Milford Daily News: Campaign promotes bicycle awareness, safety
By David Riley/Daily News staff
Milford Daily News
Posted May 17, 2010 @ 12:03 AM
In a decade bicycling up to 100 miles a week around his Wayland home, Rick Cohen figures 95 percent of the drivers and cyclists he’s encountered have been respectful and safe.
It’s the other 5 percent that can give a bad name to either mode of transit – the drivers who roar past bikes a few inches away, the cyclists who breeze through red lights.
A statewide bicycling association launched a new public awareness campaign last week in hopes of making both sides more aware of the role bicycles play on the road. To Cohen, it sounds like the best bet to reduce rocky – even dangerous – encounters between motor and pedal power.
“I think, really, awareness is the best way to go, and the acceptance that we both share the roads,” said Cohen, 52, a triathlete.
The Mass. Bicycle Coalition, or MassBike, started its initiative – “Same Roads, Same Rules” – with support from the state’s transportation, public safety and recreation agencies.
“The whole idea of the campaign is to give people some key information about safe biking and safe driving around bicyclists, and not so much say, ‘Follow the rules because it’s the law,”‘ said David Watson, MassBike’s executive director. “It’s more, ‘Do it because it’s common sense.’ It’s a way to keep each other safe.”
The campaign comes after two serious accidents between cars and bikes in Natick – one late last year and another in January, when 35-year-old Colin Fitzpatrick Alloyius D’Aguiar was killed.
The campaign also coincides with Bay State Bike Week – today through Friday – and a series of bicycling events planned statewide. Its centerpiece is a website, www.sameroadssamerules.org, with tips for motorists and bicyclists alike, and a section dispelling common myths.
For drivers, for example, the site notes cyclists have the right to ride in the road, and warns against the “right hook,” when a car makes a sudden right turn across a bike’s path.
For cyclists, the site urges not to ride against the flow of traffic or alongside one another if cars cannot pass safely, among other tips.
The Mass. Department of Transportation and Registry of Motor Vehicles are featuring the campaign on their websites and displaying information at RMV branches.
MassBike is handing out spoke cards with tips for bikes on one side and drivers on the other, while also sending out street teams to talk to people, Watson said. The RMV will hand out materials, too.
MassBike kicked off the campaign after carrying out a survey that found a surge in commuter and recreational bicycling, Watson said. Of about 1,800 responses, 65 percent of respondents said they both rode and drove, he said.
It’s clear “bicyclists by and large know what they ought to be doing, but are making decisions to do something else because either they feel it’s inconvenient or they feel it’s unsafe to follow the rules,” Watson said.
“At the same time, many motorists, the majority of motorists, have no idea what the rules are or how they’re supposed to interact with bicyclists,” he said.
Watson said while he understands cyclists disagree about the safest ways to ride, following a common set of rules will make interactions between cars and bikes more predictable.
Several local cyclists agreed, seeing fault on both sides.
Len Svitenko, 34, of Northborough, often commutes a little more than 10 miles each way to his job at Staples in Framingham, mostly pedaling along Rte. 30. For the most part, drivers give him plenty of space.
One motorist called him a four-letter word, but that happens among drivers, too, he said.
It troubles him to see cyclists riding side-by-side on narrow roads in the area. Svitenko said cyclists need to respect drivers if they want respect in return.

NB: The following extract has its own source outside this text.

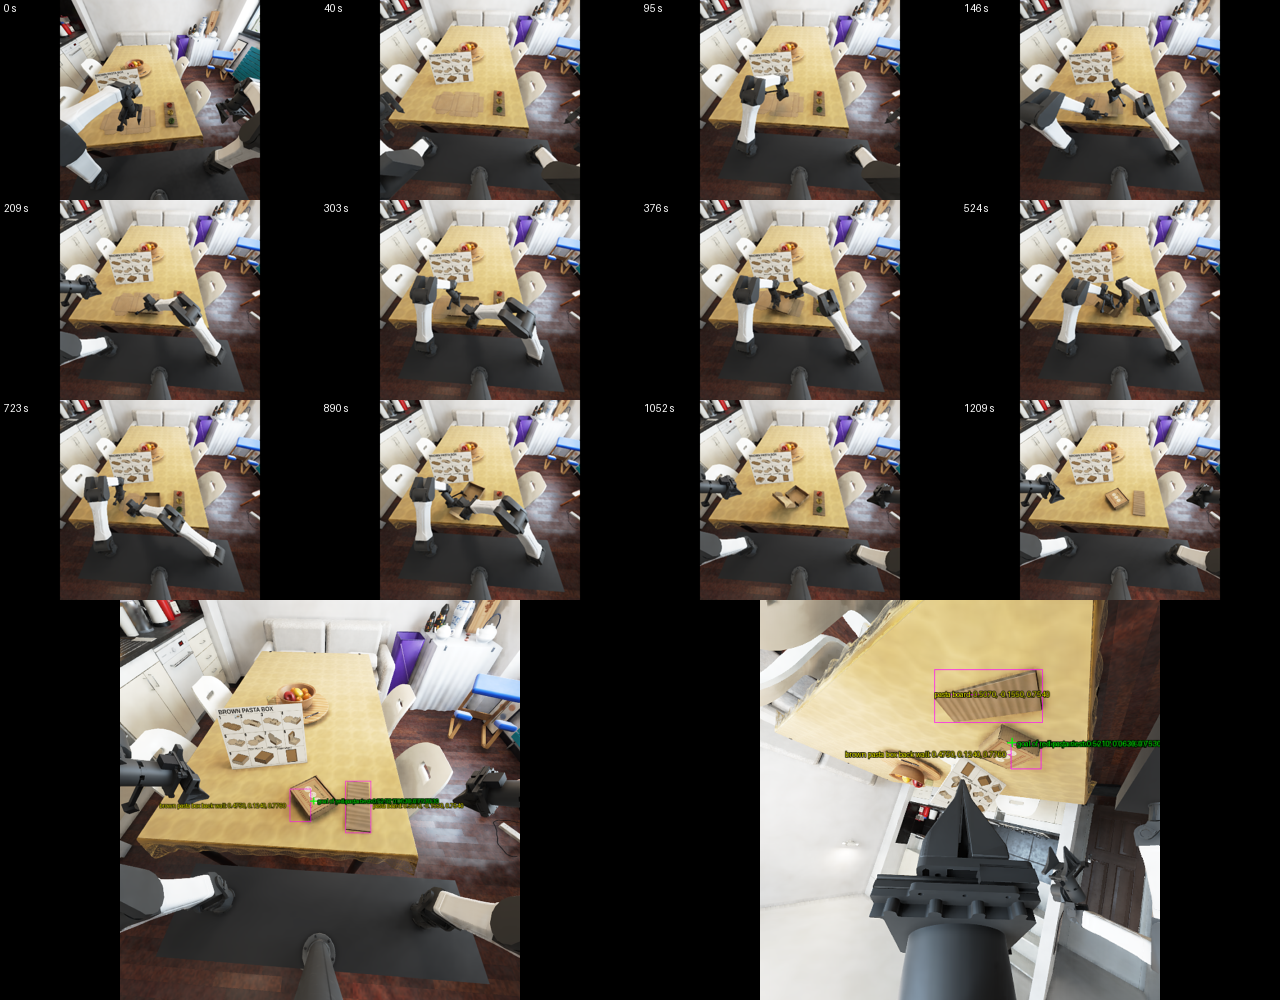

“If we all obey the same rules and pretend like a car is a bike and a bike is a car, people would be a lot less upset,” he said. “It’s a mutual understanding, it’s mutual respect, and both sides should try to find a common ground.”

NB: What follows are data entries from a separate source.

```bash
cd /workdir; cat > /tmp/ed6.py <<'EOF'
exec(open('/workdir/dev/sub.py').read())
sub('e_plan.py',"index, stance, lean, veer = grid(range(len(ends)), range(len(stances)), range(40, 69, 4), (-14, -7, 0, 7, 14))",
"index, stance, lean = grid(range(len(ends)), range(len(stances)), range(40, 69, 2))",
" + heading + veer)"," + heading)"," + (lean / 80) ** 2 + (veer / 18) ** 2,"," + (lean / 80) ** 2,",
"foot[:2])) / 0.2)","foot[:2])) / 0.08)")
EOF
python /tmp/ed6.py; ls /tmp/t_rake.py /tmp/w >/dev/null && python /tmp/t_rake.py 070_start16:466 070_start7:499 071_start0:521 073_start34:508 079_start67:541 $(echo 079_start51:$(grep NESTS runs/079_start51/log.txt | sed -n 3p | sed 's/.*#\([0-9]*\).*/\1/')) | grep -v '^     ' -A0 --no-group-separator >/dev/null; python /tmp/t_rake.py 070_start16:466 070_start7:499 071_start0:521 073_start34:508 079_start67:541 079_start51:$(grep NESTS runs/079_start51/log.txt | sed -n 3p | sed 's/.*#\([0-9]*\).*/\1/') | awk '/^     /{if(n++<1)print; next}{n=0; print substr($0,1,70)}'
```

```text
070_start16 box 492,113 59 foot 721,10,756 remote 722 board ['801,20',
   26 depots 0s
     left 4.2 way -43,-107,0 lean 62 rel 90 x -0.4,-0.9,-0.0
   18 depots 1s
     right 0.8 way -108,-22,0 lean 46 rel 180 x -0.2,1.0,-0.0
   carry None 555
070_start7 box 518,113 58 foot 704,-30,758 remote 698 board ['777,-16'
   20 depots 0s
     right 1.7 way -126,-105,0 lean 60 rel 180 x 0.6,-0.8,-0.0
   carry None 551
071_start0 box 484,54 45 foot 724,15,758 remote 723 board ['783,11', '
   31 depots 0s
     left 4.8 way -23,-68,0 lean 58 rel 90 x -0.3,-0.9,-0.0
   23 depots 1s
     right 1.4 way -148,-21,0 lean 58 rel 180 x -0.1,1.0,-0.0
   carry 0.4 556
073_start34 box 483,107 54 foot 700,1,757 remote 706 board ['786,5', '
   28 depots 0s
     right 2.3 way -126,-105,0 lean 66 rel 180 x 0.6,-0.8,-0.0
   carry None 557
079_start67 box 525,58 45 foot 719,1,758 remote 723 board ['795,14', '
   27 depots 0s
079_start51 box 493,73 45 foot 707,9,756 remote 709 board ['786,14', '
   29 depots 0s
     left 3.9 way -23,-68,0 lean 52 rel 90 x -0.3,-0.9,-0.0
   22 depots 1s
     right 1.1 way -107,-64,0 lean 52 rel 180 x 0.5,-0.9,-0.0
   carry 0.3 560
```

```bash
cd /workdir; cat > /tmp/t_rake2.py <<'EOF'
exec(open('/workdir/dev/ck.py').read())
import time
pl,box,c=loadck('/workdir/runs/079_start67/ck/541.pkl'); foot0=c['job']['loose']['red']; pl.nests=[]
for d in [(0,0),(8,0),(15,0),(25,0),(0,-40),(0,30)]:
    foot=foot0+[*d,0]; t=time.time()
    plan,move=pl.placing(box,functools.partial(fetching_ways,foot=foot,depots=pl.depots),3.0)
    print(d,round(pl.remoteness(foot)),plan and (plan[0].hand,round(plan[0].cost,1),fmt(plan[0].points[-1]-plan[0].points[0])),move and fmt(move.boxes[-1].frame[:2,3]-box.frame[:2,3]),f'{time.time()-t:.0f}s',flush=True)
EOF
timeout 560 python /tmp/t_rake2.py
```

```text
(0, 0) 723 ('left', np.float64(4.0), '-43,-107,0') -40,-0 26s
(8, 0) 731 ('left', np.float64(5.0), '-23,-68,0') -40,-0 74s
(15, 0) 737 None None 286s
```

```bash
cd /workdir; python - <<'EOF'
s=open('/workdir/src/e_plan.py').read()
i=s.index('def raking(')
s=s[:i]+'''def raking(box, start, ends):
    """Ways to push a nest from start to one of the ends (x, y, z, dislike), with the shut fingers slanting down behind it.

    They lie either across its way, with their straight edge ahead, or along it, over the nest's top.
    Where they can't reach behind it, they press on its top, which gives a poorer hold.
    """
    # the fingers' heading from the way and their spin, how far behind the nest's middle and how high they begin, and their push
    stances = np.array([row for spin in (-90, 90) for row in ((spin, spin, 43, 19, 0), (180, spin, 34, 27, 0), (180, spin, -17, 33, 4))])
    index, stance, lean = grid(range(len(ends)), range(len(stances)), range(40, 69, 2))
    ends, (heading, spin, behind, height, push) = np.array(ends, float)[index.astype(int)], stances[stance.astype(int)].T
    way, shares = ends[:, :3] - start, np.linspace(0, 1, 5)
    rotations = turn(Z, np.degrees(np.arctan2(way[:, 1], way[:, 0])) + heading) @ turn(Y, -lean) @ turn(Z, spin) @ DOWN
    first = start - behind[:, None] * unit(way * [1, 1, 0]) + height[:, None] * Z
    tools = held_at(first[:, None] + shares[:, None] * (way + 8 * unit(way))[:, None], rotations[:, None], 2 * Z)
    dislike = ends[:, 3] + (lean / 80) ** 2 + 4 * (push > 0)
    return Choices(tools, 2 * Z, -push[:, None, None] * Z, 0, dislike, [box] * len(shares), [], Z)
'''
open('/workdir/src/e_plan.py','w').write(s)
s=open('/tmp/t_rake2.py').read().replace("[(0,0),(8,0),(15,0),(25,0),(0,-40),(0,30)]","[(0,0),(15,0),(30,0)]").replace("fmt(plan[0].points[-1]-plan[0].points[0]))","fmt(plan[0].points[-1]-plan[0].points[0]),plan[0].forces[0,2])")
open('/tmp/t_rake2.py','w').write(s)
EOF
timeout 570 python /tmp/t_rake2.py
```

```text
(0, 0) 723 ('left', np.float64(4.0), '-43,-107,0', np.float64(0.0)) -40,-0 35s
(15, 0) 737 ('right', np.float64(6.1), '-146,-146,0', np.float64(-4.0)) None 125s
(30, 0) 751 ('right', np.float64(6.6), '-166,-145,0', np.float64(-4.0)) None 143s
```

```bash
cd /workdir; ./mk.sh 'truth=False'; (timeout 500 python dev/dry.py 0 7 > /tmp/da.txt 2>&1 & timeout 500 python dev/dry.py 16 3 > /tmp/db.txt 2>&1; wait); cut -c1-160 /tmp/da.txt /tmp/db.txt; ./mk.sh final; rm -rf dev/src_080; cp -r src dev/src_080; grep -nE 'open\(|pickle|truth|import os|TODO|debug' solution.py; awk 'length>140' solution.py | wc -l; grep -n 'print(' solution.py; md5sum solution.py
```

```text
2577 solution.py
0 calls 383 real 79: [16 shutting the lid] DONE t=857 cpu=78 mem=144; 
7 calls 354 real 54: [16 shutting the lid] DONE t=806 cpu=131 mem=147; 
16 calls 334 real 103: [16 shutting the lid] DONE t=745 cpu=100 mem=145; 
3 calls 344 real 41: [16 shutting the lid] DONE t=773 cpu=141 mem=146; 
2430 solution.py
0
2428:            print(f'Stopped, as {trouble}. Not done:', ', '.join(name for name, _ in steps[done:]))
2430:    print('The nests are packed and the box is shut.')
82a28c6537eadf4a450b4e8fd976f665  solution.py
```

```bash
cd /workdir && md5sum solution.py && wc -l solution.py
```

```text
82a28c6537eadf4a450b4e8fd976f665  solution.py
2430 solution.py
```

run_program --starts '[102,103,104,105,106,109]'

Jeff Johnston, owner of Milford Bicycle, said he sees discourtesy on both sides. Drivers who text and drive worry him, and he’s encountered motorists who honked and told him to get off the road. At the same time, he sees cyclists in dark clothes, without helmets.
“I think it certainly could help,” he said of MassBike’s campaign. “You’re going to see more and more cyclists, and I think people are going to become more and more aware anyhow. I think it can’t hurt.”
Henry Trujillo, 51, of Hopkinton, who rides recreationally, said he’s a fan of the “three feet please” campaign, which asks drivers to give cyclists three feet of space when passing. That also allows cyclists to avoid hazards on the side of the road without weaving into traffic, he said.